Career Fatigue is a Systemic Symptom
- Dr. Tita Gray
- Aug 12
- 3 min read
Updated: Aug 28
Burnout Is Not Just a Bad Week. It's a Chronic Condition.
Burnout isn’t always loud. It doesn’t always come crashing in with a breakdown or a dramatic exit. Sometimes it whispers. Sometimes it numbs. And often, it becomes so normalized that we stop recognizing it for what it is: a chronic, cumulative response to unsustainable conditions. We’ve been taught to believe burnout results from a bad boss, a busy season, or poor time management. But for many professionals, especially those from historically marginalized communities, burnout runs much deeper. It’s not just about work. It’s about how we’re allowed to work. Who we’re expected to be while doing it. And what we must sacrifice to stay employed, respected, or safe.
Burnout isn’t always about doing too much. Sometimes, it’s about being too much for systems never built with us in mind.
Burnout Lives in the Body and Builds Over Time
It’s the tight shoulders from holding your breath through another meeting where your ideas are overlooked. It’s the headaches after shrinking your truth to make others comfortable. It’s the racing heart when you speak up, because every word carries the weight of representation. The exhaustion doesn’t go away with a nap or a weekend off.

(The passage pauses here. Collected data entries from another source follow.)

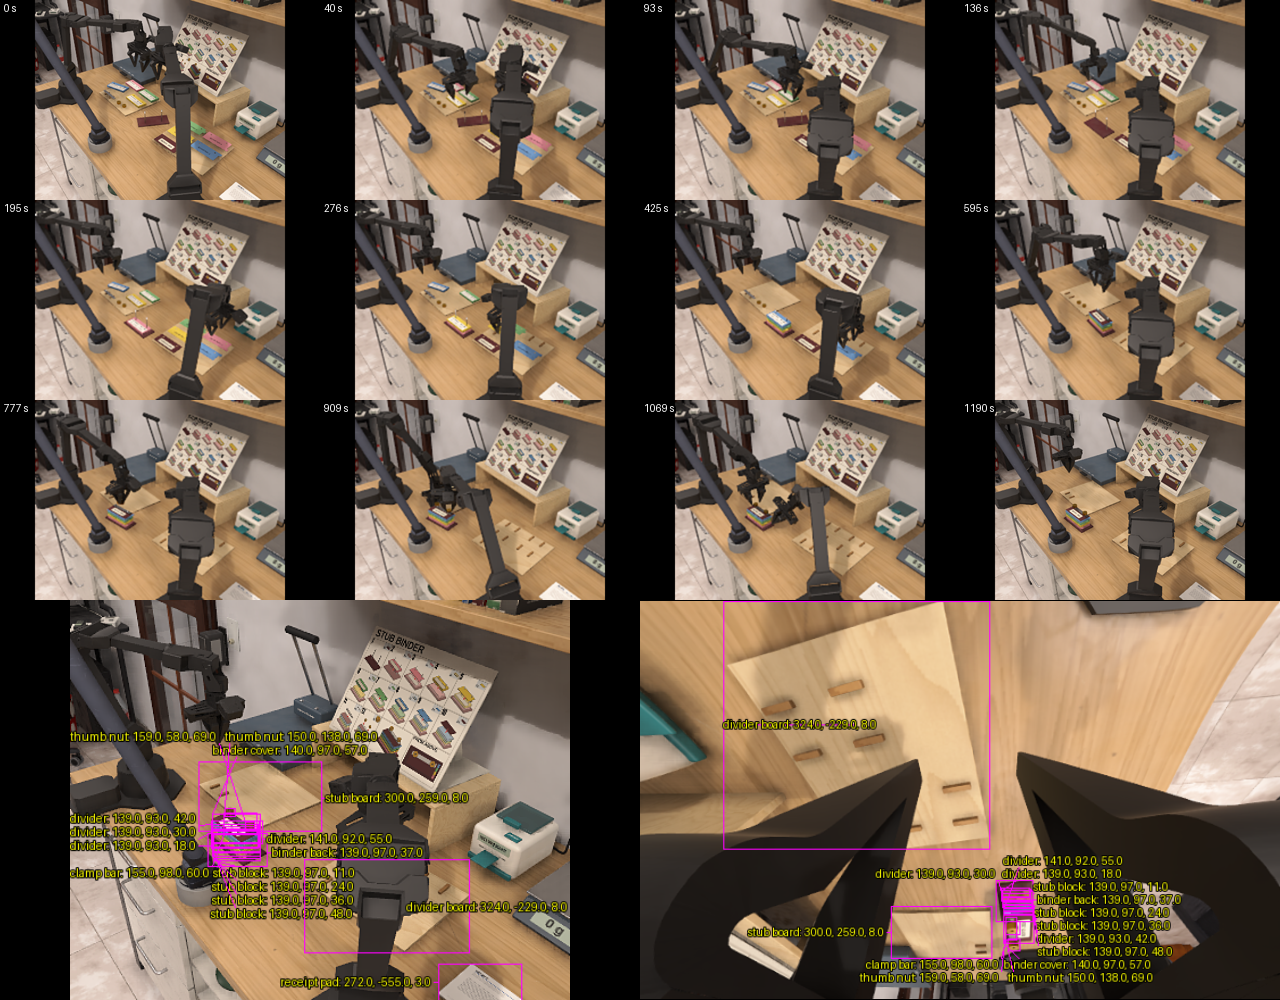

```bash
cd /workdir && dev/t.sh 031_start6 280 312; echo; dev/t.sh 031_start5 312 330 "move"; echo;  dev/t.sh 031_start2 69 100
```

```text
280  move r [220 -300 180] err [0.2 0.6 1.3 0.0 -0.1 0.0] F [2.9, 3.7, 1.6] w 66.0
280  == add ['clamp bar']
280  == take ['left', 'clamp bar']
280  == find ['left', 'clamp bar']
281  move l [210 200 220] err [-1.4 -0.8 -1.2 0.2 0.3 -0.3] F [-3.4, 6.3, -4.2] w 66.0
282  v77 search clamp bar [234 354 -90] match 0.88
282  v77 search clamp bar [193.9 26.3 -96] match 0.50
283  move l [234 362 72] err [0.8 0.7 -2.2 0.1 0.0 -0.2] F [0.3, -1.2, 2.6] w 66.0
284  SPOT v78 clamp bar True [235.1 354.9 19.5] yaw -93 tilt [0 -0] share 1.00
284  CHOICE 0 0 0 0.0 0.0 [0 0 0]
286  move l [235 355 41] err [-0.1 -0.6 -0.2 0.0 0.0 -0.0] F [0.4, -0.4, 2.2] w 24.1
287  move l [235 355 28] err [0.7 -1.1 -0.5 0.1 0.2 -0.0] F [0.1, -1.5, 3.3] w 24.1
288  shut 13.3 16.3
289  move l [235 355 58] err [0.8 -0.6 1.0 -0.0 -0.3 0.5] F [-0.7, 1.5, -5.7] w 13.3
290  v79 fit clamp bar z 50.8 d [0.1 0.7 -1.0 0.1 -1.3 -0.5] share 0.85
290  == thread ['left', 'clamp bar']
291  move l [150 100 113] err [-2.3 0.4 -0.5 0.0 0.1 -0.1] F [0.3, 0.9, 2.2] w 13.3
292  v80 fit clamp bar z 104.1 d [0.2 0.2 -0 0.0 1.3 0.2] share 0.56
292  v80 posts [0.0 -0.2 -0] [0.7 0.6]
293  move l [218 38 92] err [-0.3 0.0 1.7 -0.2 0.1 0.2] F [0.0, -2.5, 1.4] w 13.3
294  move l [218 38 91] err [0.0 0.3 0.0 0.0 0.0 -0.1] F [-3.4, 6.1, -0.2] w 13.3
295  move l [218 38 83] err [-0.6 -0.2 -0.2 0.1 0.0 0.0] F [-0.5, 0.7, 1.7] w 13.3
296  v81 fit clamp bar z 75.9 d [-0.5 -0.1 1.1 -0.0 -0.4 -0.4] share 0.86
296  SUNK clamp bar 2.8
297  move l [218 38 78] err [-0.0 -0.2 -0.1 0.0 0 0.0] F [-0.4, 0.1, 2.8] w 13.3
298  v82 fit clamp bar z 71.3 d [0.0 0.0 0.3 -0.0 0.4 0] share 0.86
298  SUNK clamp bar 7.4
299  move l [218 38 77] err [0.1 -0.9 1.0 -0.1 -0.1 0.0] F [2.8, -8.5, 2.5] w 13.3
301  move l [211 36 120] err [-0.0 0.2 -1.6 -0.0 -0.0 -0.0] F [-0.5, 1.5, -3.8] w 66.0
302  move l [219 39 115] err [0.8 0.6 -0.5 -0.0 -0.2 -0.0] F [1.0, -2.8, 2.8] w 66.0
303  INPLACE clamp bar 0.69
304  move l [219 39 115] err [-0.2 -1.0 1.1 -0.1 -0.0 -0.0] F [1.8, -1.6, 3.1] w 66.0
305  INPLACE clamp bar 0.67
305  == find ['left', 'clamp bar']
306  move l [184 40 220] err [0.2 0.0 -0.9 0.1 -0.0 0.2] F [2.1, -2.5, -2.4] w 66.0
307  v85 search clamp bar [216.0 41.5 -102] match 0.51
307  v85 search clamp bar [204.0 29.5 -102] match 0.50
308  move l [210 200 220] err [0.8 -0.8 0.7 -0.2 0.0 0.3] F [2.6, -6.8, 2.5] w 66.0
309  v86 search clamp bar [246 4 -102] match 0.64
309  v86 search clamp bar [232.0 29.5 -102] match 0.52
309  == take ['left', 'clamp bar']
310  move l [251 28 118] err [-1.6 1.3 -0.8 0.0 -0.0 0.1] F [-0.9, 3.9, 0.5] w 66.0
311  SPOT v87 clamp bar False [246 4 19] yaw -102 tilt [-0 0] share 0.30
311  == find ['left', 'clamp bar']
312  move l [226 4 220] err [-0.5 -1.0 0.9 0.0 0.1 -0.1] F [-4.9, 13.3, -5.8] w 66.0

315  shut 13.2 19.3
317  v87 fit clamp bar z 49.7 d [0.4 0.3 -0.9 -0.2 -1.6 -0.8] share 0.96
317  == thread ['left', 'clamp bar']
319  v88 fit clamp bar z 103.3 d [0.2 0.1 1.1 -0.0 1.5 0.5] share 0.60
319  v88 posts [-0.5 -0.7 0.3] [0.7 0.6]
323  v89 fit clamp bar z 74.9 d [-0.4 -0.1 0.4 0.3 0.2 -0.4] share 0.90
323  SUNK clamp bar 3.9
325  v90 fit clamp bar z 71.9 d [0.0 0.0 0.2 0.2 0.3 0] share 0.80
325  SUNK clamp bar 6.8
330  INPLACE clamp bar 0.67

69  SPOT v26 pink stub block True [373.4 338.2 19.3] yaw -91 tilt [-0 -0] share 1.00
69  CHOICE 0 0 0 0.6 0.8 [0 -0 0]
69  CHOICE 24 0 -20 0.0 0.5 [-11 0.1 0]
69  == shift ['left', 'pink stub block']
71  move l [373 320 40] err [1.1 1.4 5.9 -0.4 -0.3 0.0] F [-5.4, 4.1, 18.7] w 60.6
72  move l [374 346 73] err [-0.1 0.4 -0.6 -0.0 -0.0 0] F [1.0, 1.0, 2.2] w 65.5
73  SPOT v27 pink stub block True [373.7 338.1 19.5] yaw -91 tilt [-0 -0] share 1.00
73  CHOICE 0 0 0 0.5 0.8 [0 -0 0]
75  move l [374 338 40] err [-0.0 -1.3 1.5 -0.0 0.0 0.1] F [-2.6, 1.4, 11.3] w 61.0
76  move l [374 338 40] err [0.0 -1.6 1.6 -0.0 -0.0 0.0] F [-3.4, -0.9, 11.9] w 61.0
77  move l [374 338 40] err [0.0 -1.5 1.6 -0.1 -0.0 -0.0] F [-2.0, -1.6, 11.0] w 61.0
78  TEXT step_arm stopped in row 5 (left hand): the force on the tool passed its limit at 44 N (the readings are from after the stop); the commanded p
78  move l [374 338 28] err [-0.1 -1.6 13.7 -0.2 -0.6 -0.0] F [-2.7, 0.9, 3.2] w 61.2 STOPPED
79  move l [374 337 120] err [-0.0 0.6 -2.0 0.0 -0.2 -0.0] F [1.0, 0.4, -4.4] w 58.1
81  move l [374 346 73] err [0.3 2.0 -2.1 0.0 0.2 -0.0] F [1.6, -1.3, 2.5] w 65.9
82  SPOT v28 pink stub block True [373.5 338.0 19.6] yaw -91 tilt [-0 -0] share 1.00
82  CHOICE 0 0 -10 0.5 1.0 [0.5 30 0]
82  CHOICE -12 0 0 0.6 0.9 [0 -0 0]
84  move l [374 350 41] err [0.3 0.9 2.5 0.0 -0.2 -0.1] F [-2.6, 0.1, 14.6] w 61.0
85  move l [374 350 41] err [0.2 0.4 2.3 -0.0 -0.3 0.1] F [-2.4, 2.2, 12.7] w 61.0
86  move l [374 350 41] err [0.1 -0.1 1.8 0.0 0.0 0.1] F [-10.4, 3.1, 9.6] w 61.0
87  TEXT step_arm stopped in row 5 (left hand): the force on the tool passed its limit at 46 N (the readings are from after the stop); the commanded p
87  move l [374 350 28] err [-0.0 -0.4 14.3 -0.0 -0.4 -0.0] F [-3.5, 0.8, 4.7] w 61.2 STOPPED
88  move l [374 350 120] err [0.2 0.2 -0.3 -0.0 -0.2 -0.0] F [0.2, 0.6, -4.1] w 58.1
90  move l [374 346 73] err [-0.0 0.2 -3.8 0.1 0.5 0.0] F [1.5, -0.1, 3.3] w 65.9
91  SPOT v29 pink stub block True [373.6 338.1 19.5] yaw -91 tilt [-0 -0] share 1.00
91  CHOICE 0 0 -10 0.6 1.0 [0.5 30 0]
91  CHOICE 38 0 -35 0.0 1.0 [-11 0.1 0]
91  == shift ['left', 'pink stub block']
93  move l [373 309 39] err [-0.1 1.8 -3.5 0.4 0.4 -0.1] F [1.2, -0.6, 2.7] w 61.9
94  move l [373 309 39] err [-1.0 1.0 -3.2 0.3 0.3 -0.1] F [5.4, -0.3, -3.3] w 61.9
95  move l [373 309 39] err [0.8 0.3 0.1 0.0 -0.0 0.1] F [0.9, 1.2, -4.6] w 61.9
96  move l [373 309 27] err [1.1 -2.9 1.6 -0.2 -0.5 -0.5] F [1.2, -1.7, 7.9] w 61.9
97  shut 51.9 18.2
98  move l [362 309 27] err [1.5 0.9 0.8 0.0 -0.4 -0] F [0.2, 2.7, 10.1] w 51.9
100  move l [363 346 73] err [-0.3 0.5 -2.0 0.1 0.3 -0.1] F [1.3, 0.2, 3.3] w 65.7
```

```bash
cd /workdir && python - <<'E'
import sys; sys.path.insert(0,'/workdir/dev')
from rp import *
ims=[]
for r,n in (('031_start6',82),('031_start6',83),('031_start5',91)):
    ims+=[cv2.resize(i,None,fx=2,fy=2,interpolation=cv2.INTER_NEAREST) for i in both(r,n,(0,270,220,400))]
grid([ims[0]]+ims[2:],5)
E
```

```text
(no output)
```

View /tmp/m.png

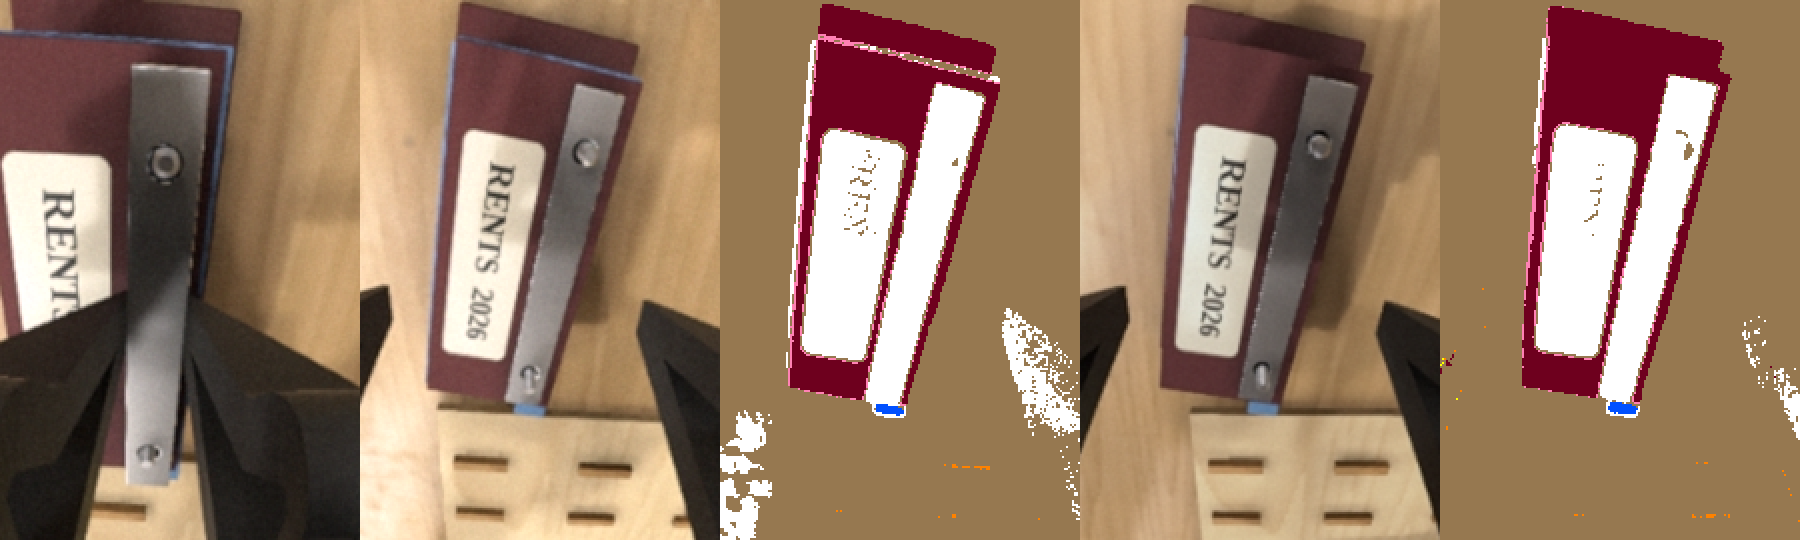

Over time, these micro-moments compound into macro-costs. We call it stress, tiredness, or “just getting through the week.” But what we’re describing is a long-term erosion of well-being caused by chronic emotional labor.

For Marginalized Professionals, Burnout Is a Systemic Issue
For Black and Brown professionals, women, LGBTQ+ folks, neurodivergent workers, and anyone who has ever been made to feel “other” in a traditional workplace, burnout isn’t just about workload. It’s about the invisible tax of trying to survive in environments not designed for you to thrive.
You're expected to:
Work twice as hard for half the recognition.
Code-switch to seem more “palatable.”
Be assertive—but not too assertive.
Carry the DEI banner and your actual job responsibilities.
Take feedback that’s biased in disguise.
Overachieve not just to succeed, but to feel safe.
This constant navigation is not just tiring. It's depleting.
And most of the time, it's unseen, unacknowledged, and unpaid.
Burnout as Betrayal
When you’ve spent years over-functioning to compensate for underrepresentation…When you’ve internalized the belief that rest must be earned through depletion…When you’ve silenced your intuition just to stay employed…
That’s not just burnout. That’s betrayal of self—reinforced by systems that reward the silence and penalize the truth.
What Can We Do?
Name it.
You can’t heal what you haven’t named. Burnout isn’t a personal flaw—it’s a cultural condition. Acknowledge it. Talk about it. Let yourself feel the anger, grief, and exhaustion that comes with it.
Reclaim your worth.
You are not your productivity. You are not your job title. You are not the sum of how others see you. Reclaiming your worth means setting boundaries, saying no, and redefining success on your terms.
Rest as resistance.
Rest isn’t a reward. It’s a requirement. And for people carrying multiple layers of oppression, rest is a radical act of self-preservation. Prioritize it. Protect it. Practice it.
Find your people.
Community is the antidote to erasure. Whether it’s a mentor, a group chat, a therapist, or a professional network, surround yourself with those who see you, hear you, and hold space for your whole self.
Because Healing Is the Real Work
Burnout is real, painful, and not your fault. But here’s the truth: Your healing is revolutionary. When you reclaim your voice, your value, and your vitality, you don’t just recover. You rise. You restore what systems tried to strip from you: your agency, joy, and power. And that is where real change begins.